言葉がそのまま形になる。ChatGPTでAdobe PhotoshopやAcrobatが動く驚きの世界

「デザインや書類作成をもっと直感的に行いたい」と思ったことはありませんか?その願いが現実になります。アドビの主要アプリである「Adobe Photoshop」「Adobe Express」「Adobe Acrobat」が、世界中で利用されている対話型AI「ChatGPT」の中で直接使えるようになりました。チャット画面から離れることなく、あなたの言葉だけでプロのツールを動かせる新しい体験が始まります。

会話をするだけで、画像編集やデザインが目の前で完成する

これまで、本格的な画像編集やデザインを行うには、それぞれの専用ソフトを立ち上げ、複雑な操作方法を学ぶ必要がありました。しかし、これからはChatGPTのチャット画面に「Adobe Photoshop、この画像の背景をぼかして」と普段通りの言葉で指示を入力するだけで、AIが自動的にアプリを起動し、あなたの意図を組んでタスクを実行してくれます。
今回の連携は、ユーザーの代わりにAIが複雑な処理を判断して実行する「エージェント型AI」と呼ばれる技術や、異なるシステム同士をスムーズにつなぐ共通規格である「Model Context Protocol(MCP)」という最先端の仕組みをベースに実現しました。これにより、専門的な知識がなくても、チャット内での対話を通じて、まるで優秀なアシスタントに頼むかのような感覚で作業を進められます。

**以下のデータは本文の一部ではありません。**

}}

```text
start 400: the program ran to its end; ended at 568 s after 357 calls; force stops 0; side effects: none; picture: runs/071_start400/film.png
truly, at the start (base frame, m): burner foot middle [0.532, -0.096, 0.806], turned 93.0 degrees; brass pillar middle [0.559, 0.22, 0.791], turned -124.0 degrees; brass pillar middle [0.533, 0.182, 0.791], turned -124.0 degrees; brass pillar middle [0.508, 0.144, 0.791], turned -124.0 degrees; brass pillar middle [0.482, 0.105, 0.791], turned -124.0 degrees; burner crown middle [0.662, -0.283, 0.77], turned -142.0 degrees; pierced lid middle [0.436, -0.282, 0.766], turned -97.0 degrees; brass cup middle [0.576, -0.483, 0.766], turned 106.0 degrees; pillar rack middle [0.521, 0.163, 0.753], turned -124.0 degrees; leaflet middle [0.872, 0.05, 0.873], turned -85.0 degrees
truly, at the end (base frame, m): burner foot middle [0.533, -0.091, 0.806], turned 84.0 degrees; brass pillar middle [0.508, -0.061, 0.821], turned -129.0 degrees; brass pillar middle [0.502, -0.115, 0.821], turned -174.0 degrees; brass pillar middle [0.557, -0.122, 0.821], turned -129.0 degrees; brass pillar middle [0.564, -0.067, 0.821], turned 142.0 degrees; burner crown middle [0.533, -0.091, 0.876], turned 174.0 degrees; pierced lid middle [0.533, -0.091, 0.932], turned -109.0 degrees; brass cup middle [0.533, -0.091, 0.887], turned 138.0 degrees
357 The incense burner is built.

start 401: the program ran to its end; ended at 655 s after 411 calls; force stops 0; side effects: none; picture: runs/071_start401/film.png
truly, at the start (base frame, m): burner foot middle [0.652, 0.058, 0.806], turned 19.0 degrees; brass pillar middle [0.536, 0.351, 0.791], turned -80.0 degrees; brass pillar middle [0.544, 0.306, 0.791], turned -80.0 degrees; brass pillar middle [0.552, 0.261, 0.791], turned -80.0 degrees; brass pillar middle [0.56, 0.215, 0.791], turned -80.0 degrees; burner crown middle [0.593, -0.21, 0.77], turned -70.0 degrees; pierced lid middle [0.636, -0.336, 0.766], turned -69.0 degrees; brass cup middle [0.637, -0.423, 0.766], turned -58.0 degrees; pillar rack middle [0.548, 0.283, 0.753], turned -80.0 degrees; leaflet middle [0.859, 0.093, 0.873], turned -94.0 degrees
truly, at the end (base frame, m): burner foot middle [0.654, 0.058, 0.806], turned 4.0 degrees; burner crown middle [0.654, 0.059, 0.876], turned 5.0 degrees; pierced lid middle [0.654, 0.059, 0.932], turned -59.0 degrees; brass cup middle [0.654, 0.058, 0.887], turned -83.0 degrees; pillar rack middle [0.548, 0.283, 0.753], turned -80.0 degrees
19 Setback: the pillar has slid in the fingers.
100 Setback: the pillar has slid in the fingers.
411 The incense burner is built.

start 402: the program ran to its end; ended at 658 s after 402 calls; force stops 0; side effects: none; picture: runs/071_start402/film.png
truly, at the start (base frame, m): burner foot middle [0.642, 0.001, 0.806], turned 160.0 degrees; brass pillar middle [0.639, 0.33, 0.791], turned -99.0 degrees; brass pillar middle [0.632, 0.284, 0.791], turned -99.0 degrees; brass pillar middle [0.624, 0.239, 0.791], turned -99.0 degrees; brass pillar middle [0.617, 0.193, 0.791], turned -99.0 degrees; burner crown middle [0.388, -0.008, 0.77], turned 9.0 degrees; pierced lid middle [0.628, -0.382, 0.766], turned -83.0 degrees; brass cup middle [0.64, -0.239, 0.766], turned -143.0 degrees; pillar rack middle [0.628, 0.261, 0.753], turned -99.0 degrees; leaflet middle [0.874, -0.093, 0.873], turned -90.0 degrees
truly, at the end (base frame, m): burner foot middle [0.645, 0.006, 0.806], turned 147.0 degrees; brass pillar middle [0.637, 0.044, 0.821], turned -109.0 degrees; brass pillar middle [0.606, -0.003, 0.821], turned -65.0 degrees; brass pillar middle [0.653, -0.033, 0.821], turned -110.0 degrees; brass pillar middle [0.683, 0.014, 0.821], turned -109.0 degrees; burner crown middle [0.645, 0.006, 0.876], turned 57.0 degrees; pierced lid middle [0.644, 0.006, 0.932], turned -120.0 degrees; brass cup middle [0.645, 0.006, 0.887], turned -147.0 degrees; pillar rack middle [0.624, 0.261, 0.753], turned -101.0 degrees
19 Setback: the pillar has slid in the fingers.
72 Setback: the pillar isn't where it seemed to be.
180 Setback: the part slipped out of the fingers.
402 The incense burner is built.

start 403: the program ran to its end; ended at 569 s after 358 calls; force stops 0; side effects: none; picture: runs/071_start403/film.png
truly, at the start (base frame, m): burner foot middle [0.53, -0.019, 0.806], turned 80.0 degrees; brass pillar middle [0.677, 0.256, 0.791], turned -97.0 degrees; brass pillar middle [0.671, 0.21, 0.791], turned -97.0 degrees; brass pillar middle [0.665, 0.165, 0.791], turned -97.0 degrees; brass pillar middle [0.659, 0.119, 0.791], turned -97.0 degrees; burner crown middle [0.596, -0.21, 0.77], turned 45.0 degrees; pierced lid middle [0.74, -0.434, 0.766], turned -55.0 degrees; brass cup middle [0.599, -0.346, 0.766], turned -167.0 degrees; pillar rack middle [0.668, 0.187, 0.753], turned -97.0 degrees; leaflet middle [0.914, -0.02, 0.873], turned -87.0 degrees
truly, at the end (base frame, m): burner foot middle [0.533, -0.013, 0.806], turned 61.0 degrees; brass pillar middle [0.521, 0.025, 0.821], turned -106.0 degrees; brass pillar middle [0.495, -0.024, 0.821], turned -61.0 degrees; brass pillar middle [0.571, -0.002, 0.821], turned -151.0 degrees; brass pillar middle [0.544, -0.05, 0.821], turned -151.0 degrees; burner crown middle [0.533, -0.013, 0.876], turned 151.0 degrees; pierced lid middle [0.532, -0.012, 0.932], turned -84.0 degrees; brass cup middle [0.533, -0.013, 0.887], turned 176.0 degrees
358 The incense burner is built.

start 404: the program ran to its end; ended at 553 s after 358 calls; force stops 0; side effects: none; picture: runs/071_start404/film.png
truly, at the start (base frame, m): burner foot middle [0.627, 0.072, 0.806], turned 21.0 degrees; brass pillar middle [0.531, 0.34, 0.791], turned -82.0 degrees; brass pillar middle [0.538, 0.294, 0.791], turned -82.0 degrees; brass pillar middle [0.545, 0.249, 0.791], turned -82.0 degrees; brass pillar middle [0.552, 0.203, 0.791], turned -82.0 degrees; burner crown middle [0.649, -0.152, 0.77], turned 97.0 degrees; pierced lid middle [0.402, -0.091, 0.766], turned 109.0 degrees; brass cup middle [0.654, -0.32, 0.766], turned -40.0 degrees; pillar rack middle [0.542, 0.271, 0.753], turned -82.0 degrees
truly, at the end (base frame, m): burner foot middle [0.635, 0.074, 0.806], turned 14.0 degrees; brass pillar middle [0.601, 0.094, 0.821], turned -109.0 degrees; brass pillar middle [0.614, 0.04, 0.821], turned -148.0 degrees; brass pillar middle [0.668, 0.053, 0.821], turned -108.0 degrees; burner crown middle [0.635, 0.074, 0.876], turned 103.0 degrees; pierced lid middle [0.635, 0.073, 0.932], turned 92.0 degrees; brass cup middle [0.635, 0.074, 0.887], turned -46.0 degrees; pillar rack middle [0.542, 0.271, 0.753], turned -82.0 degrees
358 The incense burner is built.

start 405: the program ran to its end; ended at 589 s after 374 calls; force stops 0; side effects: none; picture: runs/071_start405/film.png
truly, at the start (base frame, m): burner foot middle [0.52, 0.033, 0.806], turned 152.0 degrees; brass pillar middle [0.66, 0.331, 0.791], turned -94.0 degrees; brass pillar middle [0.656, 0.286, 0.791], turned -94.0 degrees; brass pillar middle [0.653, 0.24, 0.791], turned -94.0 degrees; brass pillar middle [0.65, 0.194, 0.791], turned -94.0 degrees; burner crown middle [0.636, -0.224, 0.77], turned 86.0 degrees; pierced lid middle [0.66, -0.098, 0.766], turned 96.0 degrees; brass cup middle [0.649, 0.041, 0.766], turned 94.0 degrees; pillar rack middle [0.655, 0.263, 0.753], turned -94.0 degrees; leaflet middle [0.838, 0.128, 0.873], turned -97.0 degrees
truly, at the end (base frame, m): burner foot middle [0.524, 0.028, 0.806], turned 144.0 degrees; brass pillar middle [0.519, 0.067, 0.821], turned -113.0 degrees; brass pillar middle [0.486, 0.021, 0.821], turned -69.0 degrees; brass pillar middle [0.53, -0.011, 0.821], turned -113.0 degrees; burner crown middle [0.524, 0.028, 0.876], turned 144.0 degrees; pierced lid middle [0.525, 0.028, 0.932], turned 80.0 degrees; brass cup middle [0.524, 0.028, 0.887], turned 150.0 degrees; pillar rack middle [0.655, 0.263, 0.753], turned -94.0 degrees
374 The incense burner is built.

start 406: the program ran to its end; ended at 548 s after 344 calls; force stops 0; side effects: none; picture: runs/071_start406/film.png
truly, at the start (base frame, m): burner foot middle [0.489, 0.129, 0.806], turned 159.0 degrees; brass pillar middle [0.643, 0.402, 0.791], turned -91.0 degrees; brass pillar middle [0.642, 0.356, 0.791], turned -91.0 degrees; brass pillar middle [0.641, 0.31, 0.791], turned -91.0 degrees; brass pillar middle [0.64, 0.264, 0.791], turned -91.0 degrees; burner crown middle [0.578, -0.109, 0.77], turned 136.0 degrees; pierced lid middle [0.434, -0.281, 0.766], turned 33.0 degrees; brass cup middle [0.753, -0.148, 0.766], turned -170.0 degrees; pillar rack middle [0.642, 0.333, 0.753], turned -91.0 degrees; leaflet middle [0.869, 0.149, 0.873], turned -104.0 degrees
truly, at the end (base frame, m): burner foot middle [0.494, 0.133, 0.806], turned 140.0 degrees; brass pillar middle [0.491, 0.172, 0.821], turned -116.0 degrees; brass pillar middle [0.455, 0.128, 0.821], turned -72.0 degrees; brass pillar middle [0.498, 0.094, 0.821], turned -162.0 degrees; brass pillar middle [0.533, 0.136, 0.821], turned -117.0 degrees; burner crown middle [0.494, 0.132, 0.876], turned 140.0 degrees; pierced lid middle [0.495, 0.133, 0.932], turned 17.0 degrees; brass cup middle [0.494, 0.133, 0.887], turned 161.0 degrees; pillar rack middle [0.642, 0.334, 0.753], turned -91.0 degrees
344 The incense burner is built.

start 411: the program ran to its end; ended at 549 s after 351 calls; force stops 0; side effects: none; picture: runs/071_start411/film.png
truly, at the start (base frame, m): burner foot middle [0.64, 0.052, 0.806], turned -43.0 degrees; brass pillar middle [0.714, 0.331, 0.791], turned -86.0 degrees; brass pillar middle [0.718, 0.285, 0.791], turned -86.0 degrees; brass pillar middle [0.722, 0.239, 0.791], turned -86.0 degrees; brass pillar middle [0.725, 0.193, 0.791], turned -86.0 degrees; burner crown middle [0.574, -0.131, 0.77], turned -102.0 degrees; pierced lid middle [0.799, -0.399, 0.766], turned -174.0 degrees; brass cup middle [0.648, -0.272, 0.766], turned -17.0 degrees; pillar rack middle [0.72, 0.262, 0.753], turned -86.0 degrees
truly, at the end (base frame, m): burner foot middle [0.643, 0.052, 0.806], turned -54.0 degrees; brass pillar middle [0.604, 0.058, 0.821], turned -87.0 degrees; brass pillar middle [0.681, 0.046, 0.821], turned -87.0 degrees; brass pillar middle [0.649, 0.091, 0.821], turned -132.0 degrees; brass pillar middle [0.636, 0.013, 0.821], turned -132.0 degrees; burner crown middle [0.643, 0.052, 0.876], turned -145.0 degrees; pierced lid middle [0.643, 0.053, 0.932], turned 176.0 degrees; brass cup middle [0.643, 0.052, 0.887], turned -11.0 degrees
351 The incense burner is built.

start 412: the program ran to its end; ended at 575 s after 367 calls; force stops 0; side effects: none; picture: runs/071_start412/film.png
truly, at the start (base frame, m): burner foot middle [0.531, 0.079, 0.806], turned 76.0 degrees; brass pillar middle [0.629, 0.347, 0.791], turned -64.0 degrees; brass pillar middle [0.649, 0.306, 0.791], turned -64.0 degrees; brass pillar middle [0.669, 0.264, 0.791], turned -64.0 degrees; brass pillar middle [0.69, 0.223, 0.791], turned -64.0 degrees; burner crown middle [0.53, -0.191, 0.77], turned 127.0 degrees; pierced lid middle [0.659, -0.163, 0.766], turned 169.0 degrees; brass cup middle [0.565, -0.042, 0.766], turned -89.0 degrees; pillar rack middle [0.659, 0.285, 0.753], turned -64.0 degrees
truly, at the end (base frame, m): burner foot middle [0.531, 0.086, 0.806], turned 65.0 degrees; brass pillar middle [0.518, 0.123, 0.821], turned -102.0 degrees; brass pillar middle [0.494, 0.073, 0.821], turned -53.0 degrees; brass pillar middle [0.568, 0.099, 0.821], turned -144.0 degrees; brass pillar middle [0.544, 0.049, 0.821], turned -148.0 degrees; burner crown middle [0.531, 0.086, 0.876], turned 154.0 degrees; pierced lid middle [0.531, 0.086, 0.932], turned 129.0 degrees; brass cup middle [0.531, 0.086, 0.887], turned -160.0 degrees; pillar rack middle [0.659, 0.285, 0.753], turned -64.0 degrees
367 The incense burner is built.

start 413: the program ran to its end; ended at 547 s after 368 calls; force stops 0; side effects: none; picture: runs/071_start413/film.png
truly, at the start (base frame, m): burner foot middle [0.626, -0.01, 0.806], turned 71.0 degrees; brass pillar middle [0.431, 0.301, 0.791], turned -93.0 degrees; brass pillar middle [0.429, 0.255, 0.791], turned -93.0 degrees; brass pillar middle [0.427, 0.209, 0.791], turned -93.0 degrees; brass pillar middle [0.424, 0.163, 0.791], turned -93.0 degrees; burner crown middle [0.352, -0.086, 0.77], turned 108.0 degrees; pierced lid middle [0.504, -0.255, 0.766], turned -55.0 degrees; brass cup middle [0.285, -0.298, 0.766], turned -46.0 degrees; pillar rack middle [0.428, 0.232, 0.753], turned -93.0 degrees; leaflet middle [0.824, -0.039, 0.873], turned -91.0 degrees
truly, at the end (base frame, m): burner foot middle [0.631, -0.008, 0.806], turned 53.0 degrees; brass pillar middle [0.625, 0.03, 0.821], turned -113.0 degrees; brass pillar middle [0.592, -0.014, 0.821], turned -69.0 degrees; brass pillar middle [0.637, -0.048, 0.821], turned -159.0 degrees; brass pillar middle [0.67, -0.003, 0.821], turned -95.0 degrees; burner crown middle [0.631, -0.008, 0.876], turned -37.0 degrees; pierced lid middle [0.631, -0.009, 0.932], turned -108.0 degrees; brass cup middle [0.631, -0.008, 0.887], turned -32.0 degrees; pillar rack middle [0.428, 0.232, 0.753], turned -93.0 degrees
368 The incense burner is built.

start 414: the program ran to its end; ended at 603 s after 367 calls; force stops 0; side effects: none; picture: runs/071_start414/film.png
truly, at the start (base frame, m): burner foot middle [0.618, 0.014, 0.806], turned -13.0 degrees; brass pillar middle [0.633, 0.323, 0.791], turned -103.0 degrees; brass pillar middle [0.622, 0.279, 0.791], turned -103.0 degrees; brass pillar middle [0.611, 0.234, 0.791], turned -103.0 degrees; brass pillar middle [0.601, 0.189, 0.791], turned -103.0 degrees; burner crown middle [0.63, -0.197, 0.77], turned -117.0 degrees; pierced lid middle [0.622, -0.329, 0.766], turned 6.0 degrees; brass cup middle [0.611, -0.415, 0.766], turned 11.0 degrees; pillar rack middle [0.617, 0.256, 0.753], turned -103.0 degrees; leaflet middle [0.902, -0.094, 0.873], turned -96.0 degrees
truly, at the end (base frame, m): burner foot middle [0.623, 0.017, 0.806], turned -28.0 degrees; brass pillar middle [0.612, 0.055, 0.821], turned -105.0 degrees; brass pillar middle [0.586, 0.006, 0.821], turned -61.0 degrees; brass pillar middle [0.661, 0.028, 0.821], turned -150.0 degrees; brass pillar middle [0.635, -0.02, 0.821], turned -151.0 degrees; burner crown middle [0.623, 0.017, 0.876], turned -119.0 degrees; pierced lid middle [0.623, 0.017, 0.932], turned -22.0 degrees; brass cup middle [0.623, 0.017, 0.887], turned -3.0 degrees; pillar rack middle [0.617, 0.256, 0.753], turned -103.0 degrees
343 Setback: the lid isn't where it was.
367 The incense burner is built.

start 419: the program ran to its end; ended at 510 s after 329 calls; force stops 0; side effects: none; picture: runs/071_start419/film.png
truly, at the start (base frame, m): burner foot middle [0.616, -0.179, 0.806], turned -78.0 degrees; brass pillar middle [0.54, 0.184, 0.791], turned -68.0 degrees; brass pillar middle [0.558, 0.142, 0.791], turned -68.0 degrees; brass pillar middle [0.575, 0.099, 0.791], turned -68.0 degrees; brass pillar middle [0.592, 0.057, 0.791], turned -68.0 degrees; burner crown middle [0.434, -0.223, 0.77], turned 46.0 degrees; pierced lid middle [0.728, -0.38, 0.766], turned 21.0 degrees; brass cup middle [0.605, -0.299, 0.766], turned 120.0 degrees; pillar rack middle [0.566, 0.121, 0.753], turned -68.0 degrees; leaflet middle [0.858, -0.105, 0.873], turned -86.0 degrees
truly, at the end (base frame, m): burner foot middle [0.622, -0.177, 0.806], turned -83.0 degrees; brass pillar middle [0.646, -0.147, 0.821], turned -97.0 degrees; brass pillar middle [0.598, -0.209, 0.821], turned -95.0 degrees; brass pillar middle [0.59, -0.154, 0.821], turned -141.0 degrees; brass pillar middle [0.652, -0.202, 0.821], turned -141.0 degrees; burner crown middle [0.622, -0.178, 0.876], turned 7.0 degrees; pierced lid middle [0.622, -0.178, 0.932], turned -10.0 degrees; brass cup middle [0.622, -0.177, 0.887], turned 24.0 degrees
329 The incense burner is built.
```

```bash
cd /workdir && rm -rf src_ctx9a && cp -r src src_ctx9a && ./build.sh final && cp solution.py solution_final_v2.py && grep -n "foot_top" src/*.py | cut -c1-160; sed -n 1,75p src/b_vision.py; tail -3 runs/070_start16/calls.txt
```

具体的な機能として、Adobe Photoshopでは特定のオブジェクトを編集したり、明るさやコントラストを調整したりといった作業が、元の画質を保ったまま行えます。さらに、デザインツールのAdobe Expressを呼び出せば、プロが作成した豊富なテンプレートを検索し、テキストや画像を差し替えたり、アニメーションを加えたりといったアレンジもチャット内で完結します。日常的に発信を行うフリーランスや個人事業主にとって、制作のハードルがこれまでにないほど下がるはずです。

ビジネスに必須のドキュメント作業も、チャット上で完結

画像やデザインの領域だけでなく、日々の業務に欠かせない書類作成や管理のあり方も大きく変わります。多くのビジネスパーソンが毎日のように触れているPDFファイルですが、ChatGPTの中で「Adobe Acrobat」の機能を呼び出すことで、ドキュメントの変換や整理が驚くほど簡単になります。
従来であれば、PDF内のテキストや表をコピーして別のソフトに貼り付けたり、複数のファイルを一つにまとめるために専用のツールを探したりといった手間が発生していました。これからは、チャット画面にファイルをアップロードして指示を出すだけで、レイアウトや品質を維持したまま、テキストの抽出やファイルの結合・圧縮、さらには別の形式からPDFへの変換といった必須作業をその場で実行できます。

また、ビジネスにおいて特に重要なセキュリティ面にも配慮されています。Acrobat for ChatGPT(チャット上で動くアドビの文書管理機能)を使えば、外部に見せたくない機密情報を簡単に黒塗り(墨消し)して隠す編集もチャット内で行えます。
アドビのデジタルメディア事業部門代表であるデイビッド ワドワーニ氏が「日常的に使われているプラットフォーム上で、何百万人もの人々が、自分の言葉だけで簡単に編集を行えるようになります」と語る通り、この機能は私たちが普段使い慣れているツールをそのまま仕事の強力な武器に変えてくれます。

まとめ


これまでなら、頭の中に素敵なアイデアがあっても、それを形にするために、難しいソフトの使い方をいくつも覚えなければなりませんでした。
これからは、チャット画面で「こんな風にしてみたい」と、いつもの言葉で話しかけるだけでアイデアが形になります。
その一言に寄り添うように、アドビの確かな技術が、あなたの目の前でデザインや書類を丁寧に仕上げてくれるのではないでしょうか。